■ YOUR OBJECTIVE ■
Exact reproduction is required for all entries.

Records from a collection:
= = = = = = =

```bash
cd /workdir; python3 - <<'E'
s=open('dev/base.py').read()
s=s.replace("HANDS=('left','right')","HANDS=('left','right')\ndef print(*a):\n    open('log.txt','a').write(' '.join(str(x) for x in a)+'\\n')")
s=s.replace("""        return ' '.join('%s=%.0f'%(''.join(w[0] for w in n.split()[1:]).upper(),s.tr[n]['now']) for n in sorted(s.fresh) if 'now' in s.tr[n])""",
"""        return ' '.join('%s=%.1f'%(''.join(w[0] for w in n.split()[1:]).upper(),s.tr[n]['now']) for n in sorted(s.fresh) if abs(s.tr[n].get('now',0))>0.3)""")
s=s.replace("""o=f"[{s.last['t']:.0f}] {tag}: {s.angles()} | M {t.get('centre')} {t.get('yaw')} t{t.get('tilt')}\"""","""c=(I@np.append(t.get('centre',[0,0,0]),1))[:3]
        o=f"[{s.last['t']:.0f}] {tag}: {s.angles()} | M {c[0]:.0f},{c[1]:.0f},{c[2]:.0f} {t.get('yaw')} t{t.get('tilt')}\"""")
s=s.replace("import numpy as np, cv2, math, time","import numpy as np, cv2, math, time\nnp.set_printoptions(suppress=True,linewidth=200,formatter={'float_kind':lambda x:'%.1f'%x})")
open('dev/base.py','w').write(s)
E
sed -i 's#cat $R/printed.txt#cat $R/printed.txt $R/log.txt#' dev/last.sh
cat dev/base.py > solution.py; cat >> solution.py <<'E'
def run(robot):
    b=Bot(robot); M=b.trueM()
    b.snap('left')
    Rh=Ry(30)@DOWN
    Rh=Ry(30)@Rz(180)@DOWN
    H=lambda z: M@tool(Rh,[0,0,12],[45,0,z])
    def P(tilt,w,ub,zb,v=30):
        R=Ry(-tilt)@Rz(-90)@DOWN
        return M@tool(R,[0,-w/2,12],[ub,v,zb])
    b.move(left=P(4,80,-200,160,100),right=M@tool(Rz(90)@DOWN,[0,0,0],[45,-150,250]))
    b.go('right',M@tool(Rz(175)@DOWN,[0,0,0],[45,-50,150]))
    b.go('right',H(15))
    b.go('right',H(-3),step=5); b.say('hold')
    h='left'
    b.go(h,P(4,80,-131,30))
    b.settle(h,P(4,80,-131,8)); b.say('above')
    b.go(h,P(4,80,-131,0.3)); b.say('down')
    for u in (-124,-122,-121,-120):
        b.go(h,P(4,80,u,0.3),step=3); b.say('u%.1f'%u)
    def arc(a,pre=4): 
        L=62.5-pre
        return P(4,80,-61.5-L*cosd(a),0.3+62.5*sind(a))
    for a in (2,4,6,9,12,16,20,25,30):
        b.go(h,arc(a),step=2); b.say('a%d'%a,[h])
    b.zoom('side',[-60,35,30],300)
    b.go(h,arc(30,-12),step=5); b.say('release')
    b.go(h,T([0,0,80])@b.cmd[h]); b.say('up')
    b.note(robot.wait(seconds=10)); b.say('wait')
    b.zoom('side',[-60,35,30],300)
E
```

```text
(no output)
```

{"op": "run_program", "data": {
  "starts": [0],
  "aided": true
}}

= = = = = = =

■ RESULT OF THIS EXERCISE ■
```bash
cd /workdir; python3 - <<'E'
s=open('dev/base.py').read()
s=s.replace("HANDS=('left','right')","HANDS=('left','right')\ndef print(*a):\n    open('log.txt','a').write(' '.join(str(x) for x in a)+'\\n')")
s=s.replace("""        return ' '.join('%s=%.0f'%(''.join(w[0] for w in n.split()[1:]).upper(),s.tr[n]['now']) for n in sorted(s.fresh) if 'now' in s.tr[n])""",
"""        return ' '.join('%s=%.1f'%(''.join(w[0] for w in n.split()[1:]).upper(),s.tr[n]['now']) for n in sorted(s.fresh) if abs(s.tr[n].get('now',0))>0.3)""")
s=s.replace("""o=f"[{s.last['t']:.0f}] {tag}: {s.angles()} | M {t.get('centre')} {t.get('yaw')} t{t.get('tilt')}\"""","""c=(I@np.append(t.get('centre',[0,0,0]),1))[:3]
        o=f"[{s.last['t']:.0f}] {tag}: {s.angles()} | M {c[0]:.0f},{c[1]:.0f},{c[2]:.0f} {t.get('yaw')} t{t.get('tilt')}\"""")
s=s.replace("import numpy as np, cv2, math, time","import numpy as np, cv2, math, time\nnp.set_printoptions(suppress=True,linewidth=200,formatter={'float_kind':lambda x:'%.1f'%x})")
open('dev/base.py','w').write(s)
E
sed -i 's#cat $R/printed.txt#cat $R/printed.txt $R/log.txt#' dev/last.sh
cat dev/base.py > solution.py; cat >> solution.py <<'E'
def run(robot):
    b=Bot(robot); M=b.trueM()
    b.snap('left')
    Rh=Ry(30)@DOWN
    Rh=Ry(30)@Rz(180)@DOWN
    H=lambda z: M@tool(Rh,[0,0,12],[45,0,z])
    def P(tilt,w,ub,zb,v=30):
        R=Ry(-tilt)@Rz(-90)@DOWN
        return M@tool(R,[0,-w/2,12],[ub,v,zb])
    b.move(left=P(4,80,-200,160,100),right=M@tool(Rz(90)@DOWN,[0,0,0],[45,-150,250]))
    b.go('right',M@tool(Rz(175)@DOWN,[0,0,0],[45,-50,150]))
    b.go('right',H(15))
    b.go('right',H(-3),step=5); b.say('hold')
    h='left'
    b.go(h,P(4,80,-131,30))
    b.settle(h,P(4,80,-131,8)); b.say('above')
    b.go(h,P(4,80,-131,0.3)); b.say('down')
    for u in (-124,-122,-121,-120):
        b.go(h,P(4,80,u,0.3),step=3); b.say('u%.1f'%u)
    def arc(a,pre=4): 
        L=62.5-pre
        return P(4,80,-61.5-L*cosd(a),0.3+62.5*sind(a))
    for a in (2,4,6,9,12,16,20,25,30):
        b.go(h,arc(a),step=2); b.say('a%d'%a,[h])
    b.zoom('side',[-60,35,30],300)
    b.go(h,arc(30,-12),step=5); b.say('release')
    b.go(h,T([0,0,80])@b.cmd[h]); b.say('up')
    b.note(robot.wait(seconds=10)); b.say('wait')
    b.zoom('side',[-60,35,30],300)
E
```

```text
(no output)
```

{"op": "run_program", "data": {
  "starts": [0],
  "aided": true
}}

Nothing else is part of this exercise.